We should upgrade our servers because they're slow.

After

Our site crashed twice this week (Attention). Slow servers cost us $50K in lost sales monthly (Need). Upgrading to cloud infrastructure solves this (Satisfaction). Imagine zero downtime during our next launch (Visualization). Let's approve the $30K budget today (Action).

When you’ll use it

Structuring a sales pitch from attention-grabbing stat through to a signed contract ask

Organizing a town-hall on a policy change toward a clear vote-yes action

Framing a safety briefing from incident risk to the specific behavior change requested

Building a nonprofit appeal that moves donors from awareness to a recurring pledge

Pro tip

Hook them, show the problem, present your solution, paint the picture, then ask.

Questions & answers

What is Monroe's Motivated Sequence in presentations?

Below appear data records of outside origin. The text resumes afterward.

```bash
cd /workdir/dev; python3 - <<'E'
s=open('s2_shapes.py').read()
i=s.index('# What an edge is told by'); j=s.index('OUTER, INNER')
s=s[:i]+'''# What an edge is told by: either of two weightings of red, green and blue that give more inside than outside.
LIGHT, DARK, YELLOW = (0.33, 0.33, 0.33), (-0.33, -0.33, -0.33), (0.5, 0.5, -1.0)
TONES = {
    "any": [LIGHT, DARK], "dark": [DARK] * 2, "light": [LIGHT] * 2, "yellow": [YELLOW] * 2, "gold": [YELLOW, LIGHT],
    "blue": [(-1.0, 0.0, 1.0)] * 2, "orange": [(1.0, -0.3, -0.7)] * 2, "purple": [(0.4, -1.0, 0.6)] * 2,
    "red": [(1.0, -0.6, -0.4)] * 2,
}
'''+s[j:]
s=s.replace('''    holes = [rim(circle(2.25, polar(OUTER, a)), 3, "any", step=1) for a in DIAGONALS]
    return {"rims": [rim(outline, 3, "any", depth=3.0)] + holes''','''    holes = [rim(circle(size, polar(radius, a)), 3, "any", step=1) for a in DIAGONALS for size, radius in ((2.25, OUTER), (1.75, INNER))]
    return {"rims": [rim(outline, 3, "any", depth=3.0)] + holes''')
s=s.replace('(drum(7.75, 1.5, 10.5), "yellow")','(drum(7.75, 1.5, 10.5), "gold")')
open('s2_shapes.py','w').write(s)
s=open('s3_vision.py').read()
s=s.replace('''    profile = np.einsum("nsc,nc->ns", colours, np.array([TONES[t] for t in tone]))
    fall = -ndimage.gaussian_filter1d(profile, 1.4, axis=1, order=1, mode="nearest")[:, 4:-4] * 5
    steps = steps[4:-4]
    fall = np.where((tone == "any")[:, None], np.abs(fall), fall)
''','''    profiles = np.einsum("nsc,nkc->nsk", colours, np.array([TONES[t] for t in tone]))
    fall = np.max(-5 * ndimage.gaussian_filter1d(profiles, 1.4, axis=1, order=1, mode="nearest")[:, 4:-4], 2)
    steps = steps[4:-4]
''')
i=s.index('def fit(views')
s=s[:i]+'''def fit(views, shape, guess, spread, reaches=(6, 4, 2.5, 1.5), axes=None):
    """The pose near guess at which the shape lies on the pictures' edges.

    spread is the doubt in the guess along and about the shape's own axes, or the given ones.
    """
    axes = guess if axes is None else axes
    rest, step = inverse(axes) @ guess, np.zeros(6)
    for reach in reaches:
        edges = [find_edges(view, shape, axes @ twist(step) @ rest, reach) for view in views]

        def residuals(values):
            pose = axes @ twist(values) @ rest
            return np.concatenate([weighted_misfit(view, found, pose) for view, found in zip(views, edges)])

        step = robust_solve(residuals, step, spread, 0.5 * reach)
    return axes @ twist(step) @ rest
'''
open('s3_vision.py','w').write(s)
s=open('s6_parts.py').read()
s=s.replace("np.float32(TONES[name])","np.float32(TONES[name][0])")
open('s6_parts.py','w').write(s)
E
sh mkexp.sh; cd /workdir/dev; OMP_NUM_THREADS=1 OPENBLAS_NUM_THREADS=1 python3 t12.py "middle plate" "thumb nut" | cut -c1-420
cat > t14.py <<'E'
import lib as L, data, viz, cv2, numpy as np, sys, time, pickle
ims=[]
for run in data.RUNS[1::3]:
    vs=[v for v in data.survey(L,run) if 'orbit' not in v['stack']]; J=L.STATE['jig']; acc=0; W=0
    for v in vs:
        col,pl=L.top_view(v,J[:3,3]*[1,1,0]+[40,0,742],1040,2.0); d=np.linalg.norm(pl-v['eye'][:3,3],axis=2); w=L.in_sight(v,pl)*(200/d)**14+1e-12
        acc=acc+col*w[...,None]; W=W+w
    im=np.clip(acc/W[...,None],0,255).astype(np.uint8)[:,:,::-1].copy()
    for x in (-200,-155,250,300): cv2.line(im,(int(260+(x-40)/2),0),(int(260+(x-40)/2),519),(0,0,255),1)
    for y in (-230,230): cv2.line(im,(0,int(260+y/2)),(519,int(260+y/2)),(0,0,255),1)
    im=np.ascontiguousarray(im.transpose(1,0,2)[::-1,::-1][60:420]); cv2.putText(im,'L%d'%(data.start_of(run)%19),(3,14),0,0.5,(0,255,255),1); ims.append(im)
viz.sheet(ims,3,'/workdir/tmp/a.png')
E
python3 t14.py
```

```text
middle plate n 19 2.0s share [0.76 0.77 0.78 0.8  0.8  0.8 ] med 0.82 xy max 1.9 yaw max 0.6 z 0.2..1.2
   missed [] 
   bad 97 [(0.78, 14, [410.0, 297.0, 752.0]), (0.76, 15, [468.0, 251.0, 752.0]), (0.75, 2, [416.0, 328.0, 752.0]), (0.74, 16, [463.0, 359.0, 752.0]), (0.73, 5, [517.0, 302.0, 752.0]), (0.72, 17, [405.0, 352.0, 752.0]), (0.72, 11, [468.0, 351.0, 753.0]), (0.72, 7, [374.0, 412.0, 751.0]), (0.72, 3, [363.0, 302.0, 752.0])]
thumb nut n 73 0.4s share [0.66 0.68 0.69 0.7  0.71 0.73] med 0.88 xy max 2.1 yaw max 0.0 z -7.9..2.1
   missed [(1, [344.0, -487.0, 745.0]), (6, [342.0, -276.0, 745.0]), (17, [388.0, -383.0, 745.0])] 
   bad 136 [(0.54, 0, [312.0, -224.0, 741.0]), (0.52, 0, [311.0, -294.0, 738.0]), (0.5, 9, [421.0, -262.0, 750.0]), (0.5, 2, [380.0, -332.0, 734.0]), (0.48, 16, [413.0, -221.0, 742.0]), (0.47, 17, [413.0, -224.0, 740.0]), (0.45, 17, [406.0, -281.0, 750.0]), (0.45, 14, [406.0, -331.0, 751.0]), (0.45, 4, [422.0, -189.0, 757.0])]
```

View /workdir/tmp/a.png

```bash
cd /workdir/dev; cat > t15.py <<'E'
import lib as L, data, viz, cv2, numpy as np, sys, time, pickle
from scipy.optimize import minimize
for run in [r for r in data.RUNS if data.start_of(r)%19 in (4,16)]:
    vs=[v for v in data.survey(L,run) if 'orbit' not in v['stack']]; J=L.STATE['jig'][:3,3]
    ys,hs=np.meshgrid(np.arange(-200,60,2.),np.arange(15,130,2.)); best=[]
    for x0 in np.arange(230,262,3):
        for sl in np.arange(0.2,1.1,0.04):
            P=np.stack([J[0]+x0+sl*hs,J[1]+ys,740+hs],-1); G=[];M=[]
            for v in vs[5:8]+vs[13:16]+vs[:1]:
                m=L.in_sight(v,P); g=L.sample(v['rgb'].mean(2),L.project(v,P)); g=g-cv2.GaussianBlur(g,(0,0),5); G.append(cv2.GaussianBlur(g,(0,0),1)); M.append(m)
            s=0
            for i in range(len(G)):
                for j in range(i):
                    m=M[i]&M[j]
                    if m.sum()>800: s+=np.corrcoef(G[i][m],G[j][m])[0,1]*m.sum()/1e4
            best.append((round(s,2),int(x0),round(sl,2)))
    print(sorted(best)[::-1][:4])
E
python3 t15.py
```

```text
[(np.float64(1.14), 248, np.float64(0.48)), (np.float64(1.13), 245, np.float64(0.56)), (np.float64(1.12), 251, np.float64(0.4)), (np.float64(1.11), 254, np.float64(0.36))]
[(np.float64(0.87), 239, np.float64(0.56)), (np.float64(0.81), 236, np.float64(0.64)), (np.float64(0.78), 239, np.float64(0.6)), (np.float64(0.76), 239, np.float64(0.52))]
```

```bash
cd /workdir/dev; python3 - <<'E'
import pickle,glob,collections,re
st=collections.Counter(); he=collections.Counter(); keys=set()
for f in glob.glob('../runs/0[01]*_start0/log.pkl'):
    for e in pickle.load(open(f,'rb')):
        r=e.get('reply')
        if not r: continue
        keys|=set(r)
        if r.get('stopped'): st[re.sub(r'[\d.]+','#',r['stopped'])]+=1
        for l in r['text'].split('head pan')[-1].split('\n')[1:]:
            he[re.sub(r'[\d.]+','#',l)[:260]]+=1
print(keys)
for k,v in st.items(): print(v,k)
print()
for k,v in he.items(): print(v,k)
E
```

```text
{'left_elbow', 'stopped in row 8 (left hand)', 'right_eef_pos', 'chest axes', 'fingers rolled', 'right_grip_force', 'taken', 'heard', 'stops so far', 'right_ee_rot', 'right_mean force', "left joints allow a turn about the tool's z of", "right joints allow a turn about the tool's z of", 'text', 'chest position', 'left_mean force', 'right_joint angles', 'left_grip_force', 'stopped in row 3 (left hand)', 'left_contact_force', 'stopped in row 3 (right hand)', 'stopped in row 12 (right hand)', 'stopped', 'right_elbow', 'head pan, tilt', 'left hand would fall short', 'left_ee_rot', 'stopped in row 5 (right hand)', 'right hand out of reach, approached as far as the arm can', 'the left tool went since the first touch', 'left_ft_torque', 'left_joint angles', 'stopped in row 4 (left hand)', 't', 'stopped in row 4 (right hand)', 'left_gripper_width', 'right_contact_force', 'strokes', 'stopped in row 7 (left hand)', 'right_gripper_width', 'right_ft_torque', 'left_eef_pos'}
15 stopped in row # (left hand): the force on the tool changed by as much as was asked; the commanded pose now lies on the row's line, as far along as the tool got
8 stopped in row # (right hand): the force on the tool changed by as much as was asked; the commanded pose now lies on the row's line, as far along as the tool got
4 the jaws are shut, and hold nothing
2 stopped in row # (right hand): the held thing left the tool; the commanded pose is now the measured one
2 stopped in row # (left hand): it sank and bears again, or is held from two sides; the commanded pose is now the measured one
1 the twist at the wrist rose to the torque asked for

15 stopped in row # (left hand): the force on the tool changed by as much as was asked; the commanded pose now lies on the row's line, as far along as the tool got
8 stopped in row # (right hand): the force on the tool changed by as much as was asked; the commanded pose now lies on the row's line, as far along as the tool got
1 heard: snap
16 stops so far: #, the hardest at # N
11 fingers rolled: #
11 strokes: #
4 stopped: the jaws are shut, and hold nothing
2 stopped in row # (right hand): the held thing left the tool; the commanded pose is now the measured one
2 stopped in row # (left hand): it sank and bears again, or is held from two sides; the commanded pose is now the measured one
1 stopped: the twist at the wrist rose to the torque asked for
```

Monroe's Motivated Sequence is a five-step persuasive structure: Attention (hook), Need (problem), Satisfaction (solution), Visualization (benefits/consequences), and Action (call to action). It's designed to motivate audiences toward specific behavior change.

When should I use Monroe's Motivated Sequence in business presentations?

Use Monroe's Motivated Sequence for persuasive presentations where you need to motivate action: sales presentations, change management, policy proposals, or any situation where you need to convince audiences to adopt new behaviors or make decisions.

How is Monroe's Motivated Sequence different from problem-solution structure?

Monroe's Motivated Sequence adds emotional engagement through the attention step and visualization of consequences, making it more persuasive. Problem-solution is more logical and direct, while Monroe's approach includes psychological motivation and emotional appeals for stronger influence.